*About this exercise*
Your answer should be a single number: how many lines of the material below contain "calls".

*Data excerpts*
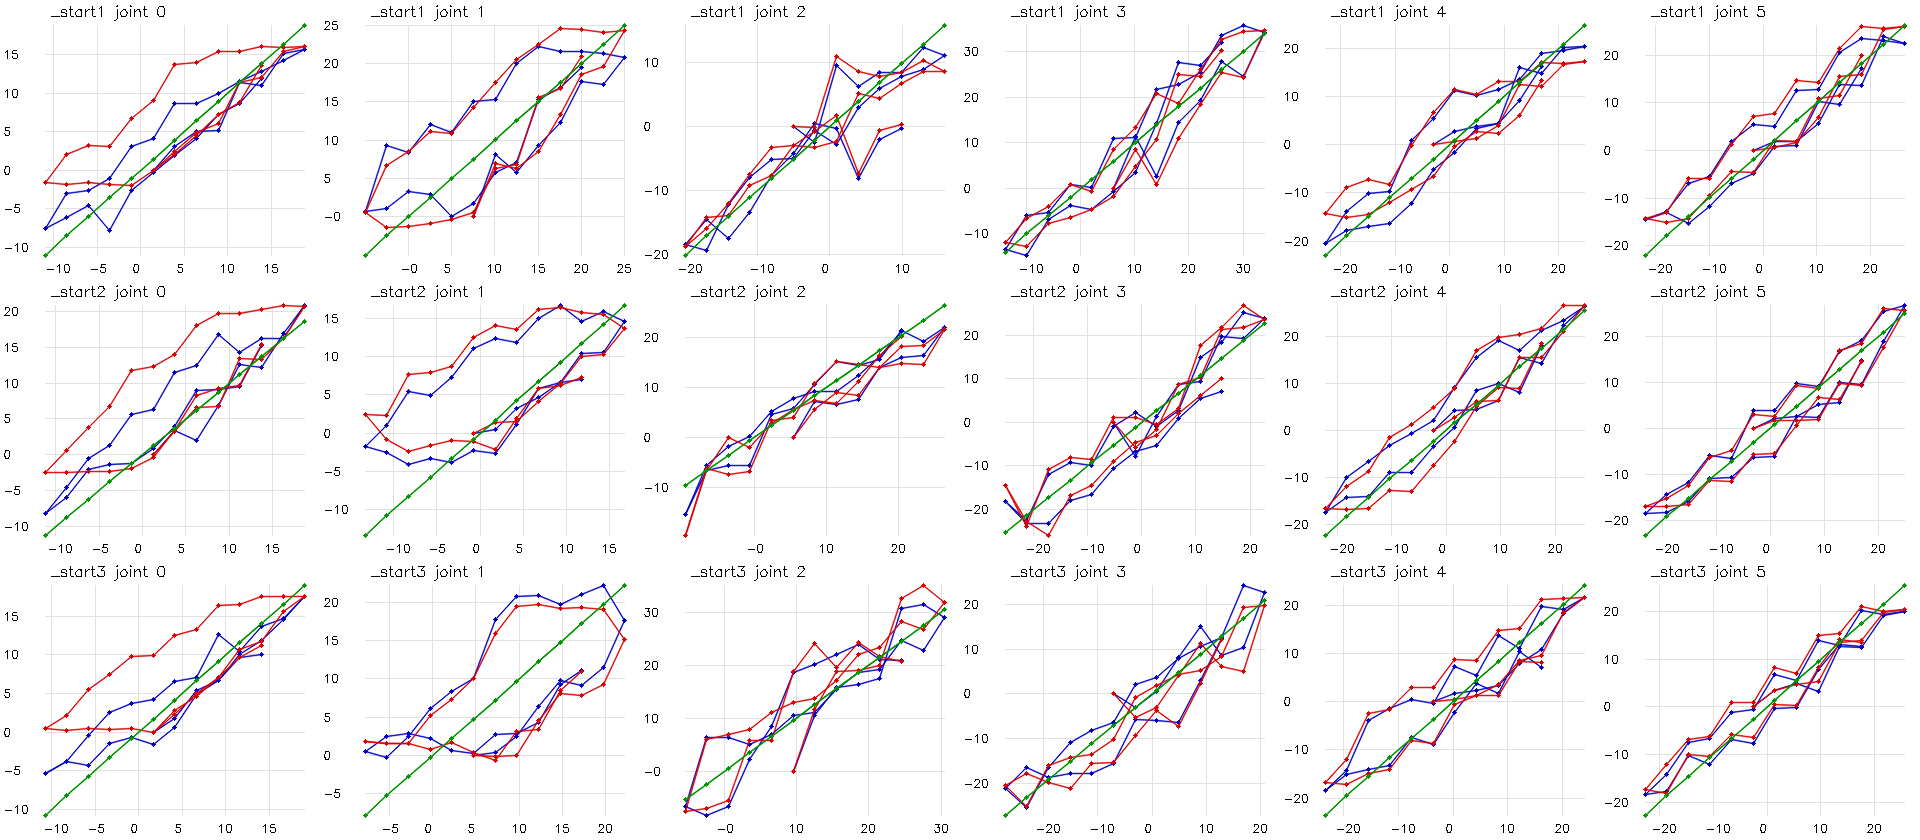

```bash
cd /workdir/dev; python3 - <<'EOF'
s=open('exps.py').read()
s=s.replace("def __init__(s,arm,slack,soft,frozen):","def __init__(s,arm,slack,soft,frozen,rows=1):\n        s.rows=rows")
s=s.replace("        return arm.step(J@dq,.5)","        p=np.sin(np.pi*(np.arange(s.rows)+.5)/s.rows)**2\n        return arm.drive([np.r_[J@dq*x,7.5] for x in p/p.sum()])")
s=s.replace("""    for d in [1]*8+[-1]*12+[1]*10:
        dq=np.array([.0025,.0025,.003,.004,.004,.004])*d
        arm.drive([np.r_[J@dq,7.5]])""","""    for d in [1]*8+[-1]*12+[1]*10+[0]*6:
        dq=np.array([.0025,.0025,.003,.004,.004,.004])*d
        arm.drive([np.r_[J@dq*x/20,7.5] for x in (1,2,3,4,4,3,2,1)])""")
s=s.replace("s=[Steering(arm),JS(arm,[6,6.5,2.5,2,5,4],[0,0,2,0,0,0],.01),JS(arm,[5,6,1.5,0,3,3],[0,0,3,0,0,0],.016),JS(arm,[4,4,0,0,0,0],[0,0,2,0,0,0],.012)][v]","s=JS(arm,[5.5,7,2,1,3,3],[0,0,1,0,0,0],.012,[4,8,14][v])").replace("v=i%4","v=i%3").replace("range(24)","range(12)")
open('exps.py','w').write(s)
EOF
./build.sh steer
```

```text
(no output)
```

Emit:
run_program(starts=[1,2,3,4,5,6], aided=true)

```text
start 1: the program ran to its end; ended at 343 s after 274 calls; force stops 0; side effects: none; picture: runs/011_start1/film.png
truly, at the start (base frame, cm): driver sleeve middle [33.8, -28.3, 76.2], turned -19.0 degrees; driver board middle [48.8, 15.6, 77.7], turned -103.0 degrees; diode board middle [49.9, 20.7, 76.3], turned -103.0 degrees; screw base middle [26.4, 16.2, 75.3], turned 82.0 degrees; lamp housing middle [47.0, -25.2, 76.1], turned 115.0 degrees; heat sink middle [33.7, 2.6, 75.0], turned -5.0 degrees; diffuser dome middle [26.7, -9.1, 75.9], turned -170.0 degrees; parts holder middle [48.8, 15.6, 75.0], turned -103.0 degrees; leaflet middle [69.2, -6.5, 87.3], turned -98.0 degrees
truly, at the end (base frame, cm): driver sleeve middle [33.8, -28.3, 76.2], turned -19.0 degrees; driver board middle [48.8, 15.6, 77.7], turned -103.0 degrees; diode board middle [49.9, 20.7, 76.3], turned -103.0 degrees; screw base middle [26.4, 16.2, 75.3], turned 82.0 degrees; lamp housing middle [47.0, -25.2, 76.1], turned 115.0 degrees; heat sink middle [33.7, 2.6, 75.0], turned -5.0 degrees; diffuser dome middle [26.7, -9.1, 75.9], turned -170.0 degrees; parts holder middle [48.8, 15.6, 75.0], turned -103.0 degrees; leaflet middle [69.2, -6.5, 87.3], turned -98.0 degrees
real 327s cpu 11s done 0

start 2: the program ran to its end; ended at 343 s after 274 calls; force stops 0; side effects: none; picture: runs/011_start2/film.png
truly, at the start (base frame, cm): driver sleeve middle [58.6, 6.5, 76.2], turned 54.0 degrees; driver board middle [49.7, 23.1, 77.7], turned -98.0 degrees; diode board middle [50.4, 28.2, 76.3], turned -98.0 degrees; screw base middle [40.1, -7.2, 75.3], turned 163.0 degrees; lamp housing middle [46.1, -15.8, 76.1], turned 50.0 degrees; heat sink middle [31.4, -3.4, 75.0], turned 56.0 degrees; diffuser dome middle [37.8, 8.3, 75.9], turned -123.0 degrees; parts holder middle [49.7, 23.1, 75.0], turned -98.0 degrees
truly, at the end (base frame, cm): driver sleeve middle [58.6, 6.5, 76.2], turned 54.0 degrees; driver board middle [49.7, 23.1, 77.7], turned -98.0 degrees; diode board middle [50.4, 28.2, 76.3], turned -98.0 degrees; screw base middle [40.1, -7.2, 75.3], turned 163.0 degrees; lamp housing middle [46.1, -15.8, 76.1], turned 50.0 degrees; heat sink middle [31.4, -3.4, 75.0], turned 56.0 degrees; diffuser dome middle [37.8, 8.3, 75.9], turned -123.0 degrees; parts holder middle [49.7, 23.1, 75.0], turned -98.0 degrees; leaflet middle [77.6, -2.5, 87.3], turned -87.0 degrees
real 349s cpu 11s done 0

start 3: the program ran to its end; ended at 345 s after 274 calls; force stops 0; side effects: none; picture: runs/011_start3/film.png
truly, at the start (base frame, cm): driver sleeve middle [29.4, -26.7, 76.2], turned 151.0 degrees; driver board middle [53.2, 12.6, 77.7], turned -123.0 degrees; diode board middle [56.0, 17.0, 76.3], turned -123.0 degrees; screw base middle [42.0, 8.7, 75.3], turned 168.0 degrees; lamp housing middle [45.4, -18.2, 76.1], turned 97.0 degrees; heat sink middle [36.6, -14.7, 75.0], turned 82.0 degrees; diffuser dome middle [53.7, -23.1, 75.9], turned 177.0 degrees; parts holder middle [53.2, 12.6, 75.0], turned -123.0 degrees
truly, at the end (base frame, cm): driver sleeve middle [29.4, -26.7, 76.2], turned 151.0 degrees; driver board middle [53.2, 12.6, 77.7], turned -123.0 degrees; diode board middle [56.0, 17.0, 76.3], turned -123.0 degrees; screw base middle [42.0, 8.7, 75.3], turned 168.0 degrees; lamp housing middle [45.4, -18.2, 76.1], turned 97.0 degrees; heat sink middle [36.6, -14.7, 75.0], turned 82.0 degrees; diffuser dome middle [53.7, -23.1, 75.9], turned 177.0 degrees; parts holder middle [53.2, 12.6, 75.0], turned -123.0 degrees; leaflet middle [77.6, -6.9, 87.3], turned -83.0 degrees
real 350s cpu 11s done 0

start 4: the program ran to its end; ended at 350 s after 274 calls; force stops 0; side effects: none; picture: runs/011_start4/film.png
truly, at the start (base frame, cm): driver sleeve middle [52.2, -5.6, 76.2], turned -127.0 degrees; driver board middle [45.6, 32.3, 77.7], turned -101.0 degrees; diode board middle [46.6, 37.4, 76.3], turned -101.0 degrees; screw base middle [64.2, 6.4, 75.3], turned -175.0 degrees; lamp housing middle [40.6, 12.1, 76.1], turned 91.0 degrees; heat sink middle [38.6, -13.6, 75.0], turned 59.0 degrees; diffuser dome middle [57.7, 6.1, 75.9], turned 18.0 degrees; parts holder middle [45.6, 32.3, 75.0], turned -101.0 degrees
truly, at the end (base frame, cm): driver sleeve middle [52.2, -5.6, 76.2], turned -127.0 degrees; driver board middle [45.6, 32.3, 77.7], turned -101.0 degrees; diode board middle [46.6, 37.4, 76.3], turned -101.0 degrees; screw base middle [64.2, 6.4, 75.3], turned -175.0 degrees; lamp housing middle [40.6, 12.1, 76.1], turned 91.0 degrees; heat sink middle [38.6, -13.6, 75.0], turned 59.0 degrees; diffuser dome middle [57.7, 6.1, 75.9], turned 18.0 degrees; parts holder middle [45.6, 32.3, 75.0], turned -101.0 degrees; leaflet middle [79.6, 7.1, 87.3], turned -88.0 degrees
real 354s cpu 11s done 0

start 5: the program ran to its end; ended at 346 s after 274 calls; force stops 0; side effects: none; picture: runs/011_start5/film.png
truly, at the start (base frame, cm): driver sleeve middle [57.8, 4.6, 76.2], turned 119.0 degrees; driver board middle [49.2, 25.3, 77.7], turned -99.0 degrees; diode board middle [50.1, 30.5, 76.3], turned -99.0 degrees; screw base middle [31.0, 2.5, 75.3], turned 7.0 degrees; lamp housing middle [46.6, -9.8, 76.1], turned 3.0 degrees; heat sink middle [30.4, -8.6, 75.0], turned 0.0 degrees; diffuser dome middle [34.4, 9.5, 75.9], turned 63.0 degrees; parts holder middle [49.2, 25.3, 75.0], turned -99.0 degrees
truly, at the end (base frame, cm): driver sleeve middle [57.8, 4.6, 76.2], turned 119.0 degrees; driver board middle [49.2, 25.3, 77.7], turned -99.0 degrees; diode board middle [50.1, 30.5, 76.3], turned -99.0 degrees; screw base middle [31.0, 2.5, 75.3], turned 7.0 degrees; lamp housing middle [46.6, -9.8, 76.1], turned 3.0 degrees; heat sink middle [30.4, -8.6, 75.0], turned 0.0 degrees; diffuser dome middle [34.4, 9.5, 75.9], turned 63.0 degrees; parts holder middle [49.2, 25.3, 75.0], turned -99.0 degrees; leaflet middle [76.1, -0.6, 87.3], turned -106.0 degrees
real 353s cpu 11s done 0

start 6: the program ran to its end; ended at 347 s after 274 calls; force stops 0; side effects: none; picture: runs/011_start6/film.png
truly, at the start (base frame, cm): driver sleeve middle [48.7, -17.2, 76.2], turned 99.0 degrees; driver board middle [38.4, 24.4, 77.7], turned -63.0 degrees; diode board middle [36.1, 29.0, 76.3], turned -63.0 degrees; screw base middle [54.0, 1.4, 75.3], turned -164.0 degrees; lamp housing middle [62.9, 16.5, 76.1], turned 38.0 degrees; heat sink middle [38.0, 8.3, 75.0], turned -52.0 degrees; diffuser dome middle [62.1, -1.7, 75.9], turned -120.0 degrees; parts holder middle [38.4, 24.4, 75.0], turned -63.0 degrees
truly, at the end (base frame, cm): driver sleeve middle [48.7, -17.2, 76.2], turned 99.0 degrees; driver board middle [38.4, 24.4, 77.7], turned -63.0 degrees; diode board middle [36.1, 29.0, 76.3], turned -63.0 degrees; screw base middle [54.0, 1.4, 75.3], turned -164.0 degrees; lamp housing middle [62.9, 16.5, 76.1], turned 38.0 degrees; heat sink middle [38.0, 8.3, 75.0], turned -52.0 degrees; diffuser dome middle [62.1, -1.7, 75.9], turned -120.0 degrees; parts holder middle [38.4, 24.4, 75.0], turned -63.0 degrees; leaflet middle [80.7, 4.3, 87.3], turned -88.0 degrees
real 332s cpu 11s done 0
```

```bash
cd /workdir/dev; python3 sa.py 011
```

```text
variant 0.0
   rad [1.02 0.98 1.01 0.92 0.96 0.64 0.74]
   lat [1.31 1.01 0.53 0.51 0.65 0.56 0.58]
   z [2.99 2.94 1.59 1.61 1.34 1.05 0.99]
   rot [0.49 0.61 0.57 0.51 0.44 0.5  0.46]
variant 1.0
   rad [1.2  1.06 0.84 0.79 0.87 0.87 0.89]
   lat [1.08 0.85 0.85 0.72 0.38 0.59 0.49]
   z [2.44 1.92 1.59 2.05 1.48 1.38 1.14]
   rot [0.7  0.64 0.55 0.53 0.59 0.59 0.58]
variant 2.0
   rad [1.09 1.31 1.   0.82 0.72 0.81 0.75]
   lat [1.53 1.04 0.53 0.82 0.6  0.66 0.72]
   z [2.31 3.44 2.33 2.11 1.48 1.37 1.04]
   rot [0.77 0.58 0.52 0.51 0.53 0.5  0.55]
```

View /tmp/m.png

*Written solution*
6